Raymond Williams drew a distinction between the ‘industrial trainers’ who want to train the working classes for jobs, the ‘public educators’ who want a common curriculum for all and the ‘classical humanists’ who want to preserve high culture through a liberal arts education for the elite. These distinctions are salient, we still hear their echoes. The training for jobs that don’t yet exist – soft skills – vocational qualifications; the need for all to have a common core curriculum; and the threat of having to dumb down an education based on the finer things in order to make them accessible for the children of the majority – even a struggle for Matthew Arnold who wished to transform as many people as possible by providing them with access to ‘the best that has been thought and said’.

The liberal arts approach is anti-training because it refuses to leave children with the impression that there is only one way to think, rather it wishes young people to realise they are free to think and reason. The pupil becomes free. As William Deresiewicz describes it:

Creating a self, inventing a life, developing an independent mind…

An independent mind is not developed if your school has trained you in certain skills for the jobs market. An independent person free to ‘invent’ their life cannot do so if their curriculum has reduced their thinking due to a narrow range of subjects. One can’t create a self if one is subject to a daunting regime that wishes to stifle your individuality.

RS Peters identified three different strands in liberal education:

  1. Knowledge for its own sake.
  2. Broad and balanced.
  3. Non-dogmatic – because authoritarianism restricts the reasoning power of the individual.

Any approach to the curriculum that wishes to prepare children for the world of work cannot be described as a ‘liberal arts’ approach. Neither can one that intends to drive children towards certain outcomes such as being socially mobile, or in competing with the outcomes from other countries. An education driven by technological imperative or a diet of knowledge that is to enable school leavers to become high earners cannot said to be liberating. Any outcome which is to improve the lot of the nation economically or socially is not liberal because this reduces the self to a ‘geometric figure with flesh on it’.

Education as commodity, with qualifications as capital to be exchanged for certain vocations is anathema to a true education for its own sake which is a cornerstone of a liberal arts and sciences approach to curriculum.

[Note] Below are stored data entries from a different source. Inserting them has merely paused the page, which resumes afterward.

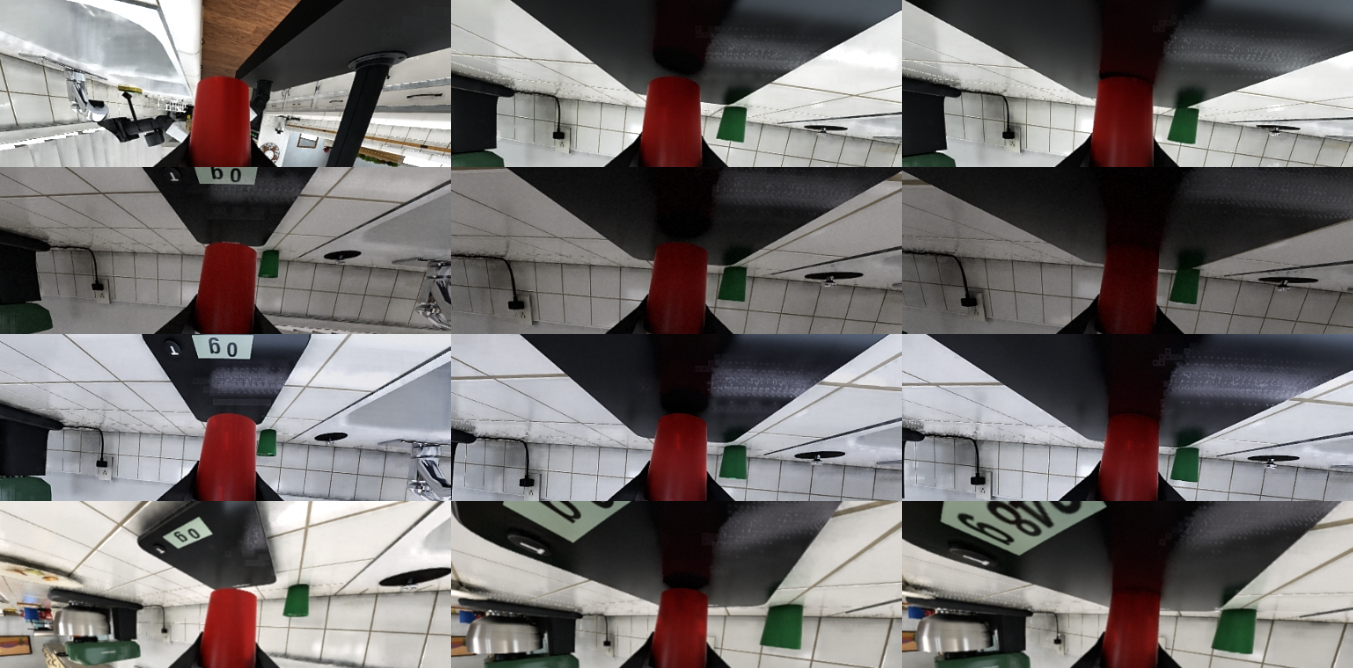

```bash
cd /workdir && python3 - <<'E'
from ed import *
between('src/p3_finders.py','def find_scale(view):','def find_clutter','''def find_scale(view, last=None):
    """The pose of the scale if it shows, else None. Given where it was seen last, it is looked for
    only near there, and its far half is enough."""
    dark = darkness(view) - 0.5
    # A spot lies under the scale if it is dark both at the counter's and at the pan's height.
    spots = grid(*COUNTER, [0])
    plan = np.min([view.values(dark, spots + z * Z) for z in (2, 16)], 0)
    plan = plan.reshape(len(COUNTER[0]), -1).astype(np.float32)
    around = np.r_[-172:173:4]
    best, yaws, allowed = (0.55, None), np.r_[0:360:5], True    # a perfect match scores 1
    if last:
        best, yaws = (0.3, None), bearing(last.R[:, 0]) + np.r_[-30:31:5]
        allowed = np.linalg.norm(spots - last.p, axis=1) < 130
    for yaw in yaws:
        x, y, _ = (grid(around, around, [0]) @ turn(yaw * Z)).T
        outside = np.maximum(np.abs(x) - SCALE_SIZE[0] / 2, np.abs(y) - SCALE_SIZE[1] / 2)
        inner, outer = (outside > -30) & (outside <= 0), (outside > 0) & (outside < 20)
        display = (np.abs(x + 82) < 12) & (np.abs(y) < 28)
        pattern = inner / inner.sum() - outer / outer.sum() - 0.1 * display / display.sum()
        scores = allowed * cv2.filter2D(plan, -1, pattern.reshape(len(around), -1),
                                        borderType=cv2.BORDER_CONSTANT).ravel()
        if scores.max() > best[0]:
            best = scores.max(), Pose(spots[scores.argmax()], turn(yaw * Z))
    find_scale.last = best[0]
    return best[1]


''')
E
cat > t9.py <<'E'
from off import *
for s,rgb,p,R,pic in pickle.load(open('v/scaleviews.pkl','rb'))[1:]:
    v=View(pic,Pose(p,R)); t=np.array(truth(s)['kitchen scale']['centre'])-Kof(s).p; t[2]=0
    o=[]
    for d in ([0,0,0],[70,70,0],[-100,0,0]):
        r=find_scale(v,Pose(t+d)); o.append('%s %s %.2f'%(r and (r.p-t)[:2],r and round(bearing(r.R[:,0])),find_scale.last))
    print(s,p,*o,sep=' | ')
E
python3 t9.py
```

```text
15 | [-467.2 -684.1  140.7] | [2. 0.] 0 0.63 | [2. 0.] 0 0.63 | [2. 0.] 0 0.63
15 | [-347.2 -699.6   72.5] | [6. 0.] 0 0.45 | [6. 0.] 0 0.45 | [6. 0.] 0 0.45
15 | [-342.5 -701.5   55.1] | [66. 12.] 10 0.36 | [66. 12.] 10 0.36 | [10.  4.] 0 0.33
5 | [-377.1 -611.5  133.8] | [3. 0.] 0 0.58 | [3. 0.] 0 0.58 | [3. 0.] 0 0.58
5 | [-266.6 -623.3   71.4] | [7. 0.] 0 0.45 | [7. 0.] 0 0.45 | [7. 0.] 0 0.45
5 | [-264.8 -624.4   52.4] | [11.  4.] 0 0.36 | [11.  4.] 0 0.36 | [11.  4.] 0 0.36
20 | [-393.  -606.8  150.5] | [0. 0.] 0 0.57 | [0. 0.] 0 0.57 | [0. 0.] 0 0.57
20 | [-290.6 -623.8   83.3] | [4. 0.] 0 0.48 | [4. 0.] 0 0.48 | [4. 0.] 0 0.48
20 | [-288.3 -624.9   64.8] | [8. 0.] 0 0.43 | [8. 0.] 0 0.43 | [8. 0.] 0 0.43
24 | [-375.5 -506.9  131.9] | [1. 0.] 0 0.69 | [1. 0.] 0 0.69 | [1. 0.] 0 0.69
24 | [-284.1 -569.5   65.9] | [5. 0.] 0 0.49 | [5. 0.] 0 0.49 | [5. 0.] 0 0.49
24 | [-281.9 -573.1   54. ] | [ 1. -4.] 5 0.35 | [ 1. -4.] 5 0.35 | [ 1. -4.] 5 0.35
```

All acronyms such as STEM or STEAM are anathema as they are endowed with economic justifications. Culture as capital leads to children muttering: ‘Why am I doing this, is it in the exam? Why am I doing this it’s not relevant to the job I’m going to get? Will this make me more likely to get a top job?’ In answer to the question: ‘why do this rather than that?’ RS Peters suggests:

It is… the attitude of passionate concern about truth that informed Socrates’ saying that ‘the unexamined life is not worth living’.

The focus should be on the curriculum they are being taught, not some far off abstract aim. Pupils are learning to engage fruitfully with knowledge to examine their life, our life, and the expression of those lives.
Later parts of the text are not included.